| Beth Winter ( @ 2008-04-16 16:05:00 |
| Entry tags: | fandom: greek mythology |
Greek Mythology: "Blood of Salmacis" by Beth Winter
Title: The Blood of Salmacis
Author: Beth Winter,
bwinter
Fandom: Greek Mythology
Pairing/characters: Hermaphroditos, Thanatos
Rating: PG-13
Disclaimer: Inspired by the story of Hermaphroditos in Ovid's Metamorphoses
Prompt: 546. Mythology - Greek: Hermaphroditus. How does his assimiliation with the nymph immediately affect him and his sexuality?
Summary: After Hermaphroditos pronounces his curse.
Author's Notes: With great thanks to
shriker_tam for beta-reading.
The boy, thus lost in woman, now survey'd
The river's guilty stream, and thus he pray'd.
(He pray'd, but wonder'd at his softer tone,
Surpriz'd to hear a voice but half his own.)

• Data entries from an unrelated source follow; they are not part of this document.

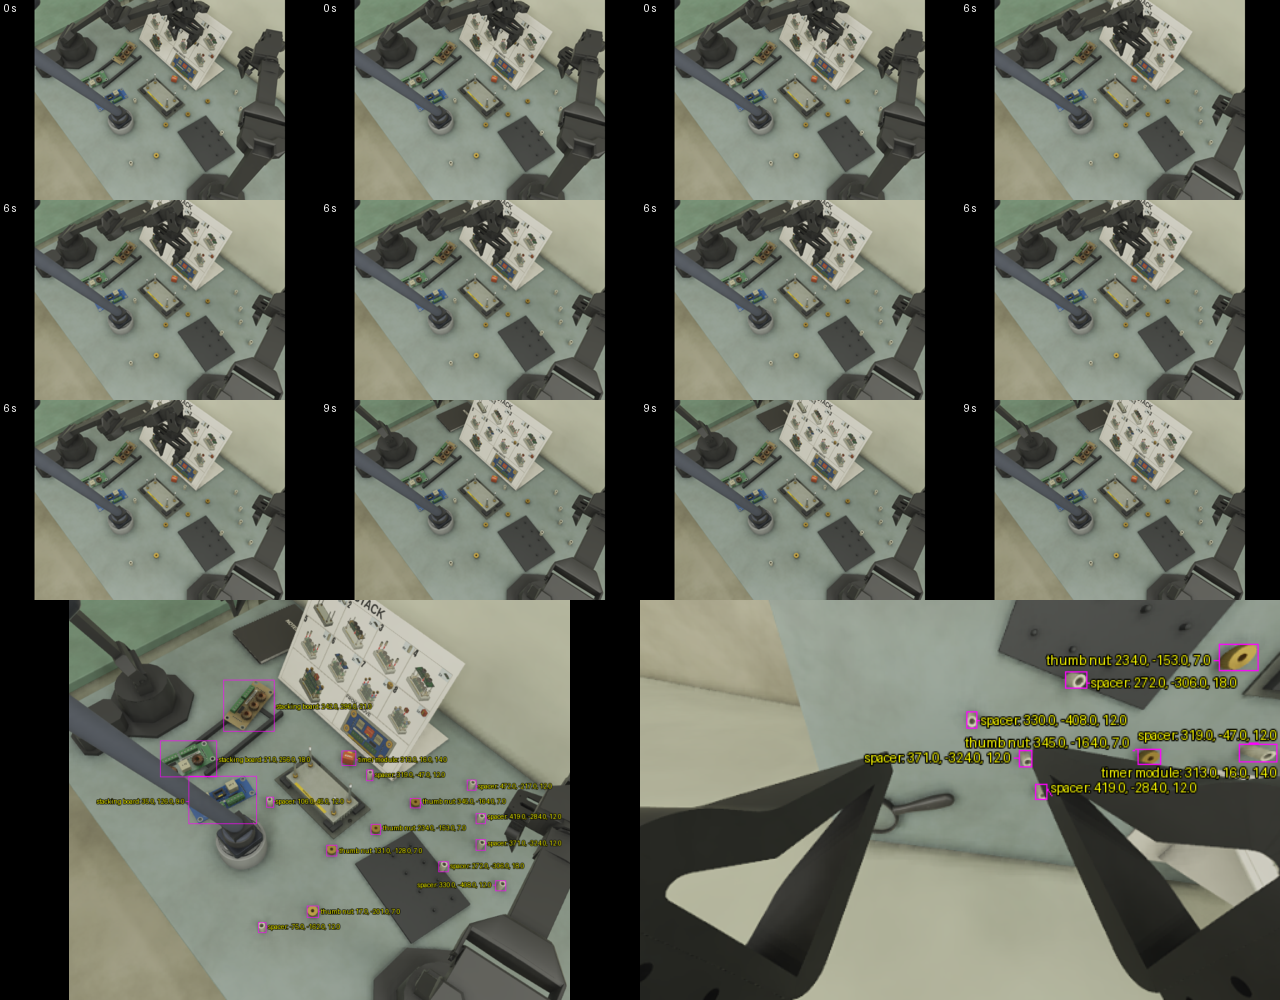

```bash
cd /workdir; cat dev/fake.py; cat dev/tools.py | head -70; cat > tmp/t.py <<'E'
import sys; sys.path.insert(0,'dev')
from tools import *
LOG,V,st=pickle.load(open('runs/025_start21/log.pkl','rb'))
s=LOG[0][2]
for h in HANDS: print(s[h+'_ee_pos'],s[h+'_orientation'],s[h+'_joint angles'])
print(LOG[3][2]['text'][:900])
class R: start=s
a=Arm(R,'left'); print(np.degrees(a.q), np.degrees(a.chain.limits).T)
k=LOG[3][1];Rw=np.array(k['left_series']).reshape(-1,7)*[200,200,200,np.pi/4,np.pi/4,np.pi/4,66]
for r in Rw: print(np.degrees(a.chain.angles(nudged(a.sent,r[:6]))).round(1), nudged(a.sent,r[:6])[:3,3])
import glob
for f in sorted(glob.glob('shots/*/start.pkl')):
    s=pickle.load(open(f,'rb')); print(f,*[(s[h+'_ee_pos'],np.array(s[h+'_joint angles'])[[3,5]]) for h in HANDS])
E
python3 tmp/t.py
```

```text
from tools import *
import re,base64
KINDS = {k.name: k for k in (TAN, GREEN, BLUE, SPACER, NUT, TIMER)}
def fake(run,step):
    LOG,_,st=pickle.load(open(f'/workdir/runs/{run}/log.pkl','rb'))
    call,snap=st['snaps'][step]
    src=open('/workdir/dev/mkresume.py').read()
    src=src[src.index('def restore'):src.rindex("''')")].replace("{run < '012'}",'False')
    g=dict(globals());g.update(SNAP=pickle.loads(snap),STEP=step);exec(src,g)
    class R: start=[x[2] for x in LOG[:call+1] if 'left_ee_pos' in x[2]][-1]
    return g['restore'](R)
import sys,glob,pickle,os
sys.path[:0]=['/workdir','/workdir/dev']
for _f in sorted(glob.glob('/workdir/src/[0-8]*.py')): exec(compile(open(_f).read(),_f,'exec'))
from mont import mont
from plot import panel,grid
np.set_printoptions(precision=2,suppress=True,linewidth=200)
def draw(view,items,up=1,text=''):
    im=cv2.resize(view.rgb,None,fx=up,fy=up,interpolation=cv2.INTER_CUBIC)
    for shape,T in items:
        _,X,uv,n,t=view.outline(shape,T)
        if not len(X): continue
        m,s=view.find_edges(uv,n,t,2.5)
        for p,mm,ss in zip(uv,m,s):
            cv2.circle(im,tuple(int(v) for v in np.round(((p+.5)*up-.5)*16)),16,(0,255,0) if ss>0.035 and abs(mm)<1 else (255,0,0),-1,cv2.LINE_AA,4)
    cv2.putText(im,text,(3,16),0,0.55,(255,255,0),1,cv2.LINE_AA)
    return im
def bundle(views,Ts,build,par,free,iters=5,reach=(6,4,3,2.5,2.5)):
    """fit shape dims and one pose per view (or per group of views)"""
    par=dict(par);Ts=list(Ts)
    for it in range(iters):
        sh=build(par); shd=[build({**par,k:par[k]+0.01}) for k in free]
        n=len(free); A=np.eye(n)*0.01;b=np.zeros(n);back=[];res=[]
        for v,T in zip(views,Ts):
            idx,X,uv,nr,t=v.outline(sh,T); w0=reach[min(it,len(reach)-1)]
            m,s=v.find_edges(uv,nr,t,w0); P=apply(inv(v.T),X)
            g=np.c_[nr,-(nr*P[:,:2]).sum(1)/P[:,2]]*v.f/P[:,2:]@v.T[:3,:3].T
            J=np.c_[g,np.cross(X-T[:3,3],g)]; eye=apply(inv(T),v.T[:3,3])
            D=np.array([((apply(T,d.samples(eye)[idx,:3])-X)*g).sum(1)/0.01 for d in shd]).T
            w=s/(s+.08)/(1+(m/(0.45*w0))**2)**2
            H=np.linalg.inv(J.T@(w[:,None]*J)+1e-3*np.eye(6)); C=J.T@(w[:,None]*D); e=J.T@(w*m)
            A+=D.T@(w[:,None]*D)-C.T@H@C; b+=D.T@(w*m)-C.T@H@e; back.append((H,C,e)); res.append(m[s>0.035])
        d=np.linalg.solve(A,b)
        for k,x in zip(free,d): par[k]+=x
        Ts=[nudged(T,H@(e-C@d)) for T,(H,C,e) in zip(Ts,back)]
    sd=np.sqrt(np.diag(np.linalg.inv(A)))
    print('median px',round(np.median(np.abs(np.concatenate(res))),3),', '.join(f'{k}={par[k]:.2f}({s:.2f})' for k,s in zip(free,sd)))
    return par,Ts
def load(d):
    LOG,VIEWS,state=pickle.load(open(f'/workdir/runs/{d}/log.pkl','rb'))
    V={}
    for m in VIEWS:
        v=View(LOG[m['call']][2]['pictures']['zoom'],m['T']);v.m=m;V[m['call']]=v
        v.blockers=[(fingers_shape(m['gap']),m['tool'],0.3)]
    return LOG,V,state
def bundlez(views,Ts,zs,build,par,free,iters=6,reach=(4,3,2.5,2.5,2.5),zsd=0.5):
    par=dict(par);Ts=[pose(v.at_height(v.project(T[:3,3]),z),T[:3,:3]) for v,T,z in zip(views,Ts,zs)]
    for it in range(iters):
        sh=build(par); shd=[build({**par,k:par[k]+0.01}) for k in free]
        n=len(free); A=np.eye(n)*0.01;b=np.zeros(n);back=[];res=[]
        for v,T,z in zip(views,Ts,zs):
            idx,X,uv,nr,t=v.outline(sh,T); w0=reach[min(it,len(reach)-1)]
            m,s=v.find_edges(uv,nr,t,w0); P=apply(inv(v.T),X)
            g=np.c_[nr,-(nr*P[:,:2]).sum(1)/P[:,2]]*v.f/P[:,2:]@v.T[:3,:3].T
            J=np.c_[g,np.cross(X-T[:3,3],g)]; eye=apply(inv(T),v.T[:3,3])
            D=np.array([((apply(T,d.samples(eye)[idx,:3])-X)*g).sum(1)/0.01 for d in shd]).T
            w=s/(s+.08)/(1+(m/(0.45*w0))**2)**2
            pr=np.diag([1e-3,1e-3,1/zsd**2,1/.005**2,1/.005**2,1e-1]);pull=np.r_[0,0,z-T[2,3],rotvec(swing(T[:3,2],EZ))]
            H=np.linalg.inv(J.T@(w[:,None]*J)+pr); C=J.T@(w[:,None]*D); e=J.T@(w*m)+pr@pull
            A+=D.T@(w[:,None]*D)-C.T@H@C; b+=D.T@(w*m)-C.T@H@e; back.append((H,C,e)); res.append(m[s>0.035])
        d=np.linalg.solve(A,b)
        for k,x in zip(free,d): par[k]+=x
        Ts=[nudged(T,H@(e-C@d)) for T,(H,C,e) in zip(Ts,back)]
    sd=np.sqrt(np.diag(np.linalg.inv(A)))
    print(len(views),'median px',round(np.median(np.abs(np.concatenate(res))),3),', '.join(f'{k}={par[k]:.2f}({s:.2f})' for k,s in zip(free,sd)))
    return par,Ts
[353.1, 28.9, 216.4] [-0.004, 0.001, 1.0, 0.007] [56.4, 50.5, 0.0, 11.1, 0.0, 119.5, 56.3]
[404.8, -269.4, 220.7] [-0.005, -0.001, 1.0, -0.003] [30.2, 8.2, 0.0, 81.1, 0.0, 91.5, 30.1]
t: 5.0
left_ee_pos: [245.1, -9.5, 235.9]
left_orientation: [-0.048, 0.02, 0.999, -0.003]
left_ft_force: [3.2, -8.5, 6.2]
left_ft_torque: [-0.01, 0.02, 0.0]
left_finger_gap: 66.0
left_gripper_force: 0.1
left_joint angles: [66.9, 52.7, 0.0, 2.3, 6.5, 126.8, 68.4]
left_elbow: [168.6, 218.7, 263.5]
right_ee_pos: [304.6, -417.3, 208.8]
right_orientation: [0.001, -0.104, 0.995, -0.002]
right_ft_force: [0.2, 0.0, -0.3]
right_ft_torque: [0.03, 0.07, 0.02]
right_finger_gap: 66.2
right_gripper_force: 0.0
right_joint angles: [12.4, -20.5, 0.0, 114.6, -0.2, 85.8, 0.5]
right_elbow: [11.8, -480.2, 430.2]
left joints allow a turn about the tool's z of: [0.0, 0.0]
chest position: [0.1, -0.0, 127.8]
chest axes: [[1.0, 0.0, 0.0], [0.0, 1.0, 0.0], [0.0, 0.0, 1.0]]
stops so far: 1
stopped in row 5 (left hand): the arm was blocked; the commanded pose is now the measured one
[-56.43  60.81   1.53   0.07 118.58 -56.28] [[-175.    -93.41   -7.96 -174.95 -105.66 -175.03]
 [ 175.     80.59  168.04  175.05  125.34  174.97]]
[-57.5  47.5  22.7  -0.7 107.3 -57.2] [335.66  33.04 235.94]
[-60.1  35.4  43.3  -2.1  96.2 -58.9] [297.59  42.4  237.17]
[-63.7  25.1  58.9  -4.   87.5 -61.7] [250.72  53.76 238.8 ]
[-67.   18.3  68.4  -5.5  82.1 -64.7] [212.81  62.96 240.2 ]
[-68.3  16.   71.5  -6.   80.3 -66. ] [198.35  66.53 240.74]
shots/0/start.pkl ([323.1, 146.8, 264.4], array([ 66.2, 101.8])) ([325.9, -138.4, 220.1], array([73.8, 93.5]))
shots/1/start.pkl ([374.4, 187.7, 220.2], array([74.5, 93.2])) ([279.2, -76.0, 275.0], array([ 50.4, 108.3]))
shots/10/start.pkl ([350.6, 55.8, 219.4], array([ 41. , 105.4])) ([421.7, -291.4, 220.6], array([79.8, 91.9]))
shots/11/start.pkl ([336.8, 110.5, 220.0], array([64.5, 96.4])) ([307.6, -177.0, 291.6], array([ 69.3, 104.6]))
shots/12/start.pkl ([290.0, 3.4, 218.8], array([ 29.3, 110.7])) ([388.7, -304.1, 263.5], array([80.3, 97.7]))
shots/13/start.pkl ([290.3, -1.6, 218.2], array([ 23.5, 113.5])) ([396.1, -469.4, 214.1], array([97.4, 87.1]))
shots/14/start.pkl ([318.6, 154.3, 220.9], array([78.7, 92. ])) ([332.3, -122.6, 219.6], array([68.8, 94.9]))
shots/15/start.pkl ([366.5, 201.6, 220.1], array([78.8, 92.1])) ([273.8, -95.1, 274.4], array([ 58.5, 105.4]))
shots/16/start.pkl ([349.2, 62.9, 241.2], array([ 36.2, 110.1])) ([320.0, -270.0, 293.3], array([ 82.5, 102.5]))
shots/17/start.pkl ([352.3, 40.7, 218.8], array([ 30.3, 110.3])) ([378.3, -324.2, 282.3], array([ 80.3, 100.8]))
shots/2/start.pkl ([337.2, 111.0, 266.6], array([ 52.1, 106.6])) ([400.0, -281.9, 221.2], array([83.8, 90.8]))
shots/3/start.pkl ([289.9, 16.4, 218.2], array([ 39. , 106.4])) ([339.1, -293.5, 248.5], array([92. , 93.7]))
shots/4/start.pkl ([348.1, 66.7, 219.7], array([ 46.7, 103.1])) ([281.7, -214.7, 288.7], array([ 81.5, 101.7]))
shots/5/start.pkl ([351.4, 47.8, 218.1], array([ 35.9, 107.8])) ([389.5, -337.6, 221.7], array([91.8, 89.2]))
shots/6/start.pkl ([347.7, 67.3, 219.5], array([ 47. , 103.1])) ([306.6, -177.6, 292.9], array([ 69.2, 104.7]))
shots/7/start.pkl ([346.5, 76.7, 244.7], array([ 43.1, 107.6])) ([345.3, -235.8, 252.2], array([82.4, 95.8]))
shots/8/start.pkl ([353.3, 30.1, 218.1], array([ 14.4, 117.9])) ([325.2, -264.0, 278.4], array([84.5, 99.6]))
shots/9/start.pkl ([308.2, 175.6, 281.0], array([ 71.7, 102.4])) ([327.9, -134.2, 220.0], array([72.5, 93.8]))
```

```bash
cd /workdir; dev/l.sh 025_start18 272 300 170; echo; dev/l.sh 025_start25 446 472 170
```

You parent-Gods, whose heav'nly names I bear,
Hear your Hermaphrodite, and grant my pray'r;
Oh grant, that whomsoe'er these streams contain,
If man he enter'd, he may rise again
Supple, unsinew'd, and but half a man!
- Metamorphoses by Ovid, Book IV, The Story of Salamacis and Hermaphroditus, translated by Sir Samuel Garth, John Dryden, et. al.
THE BLOOD OF SALMACIS
The surface of the spring warped and writhed. In the shallows, it surged in too-ambitious waves, mud spattering the hands that tore at its edge. There was a red shadow in the water.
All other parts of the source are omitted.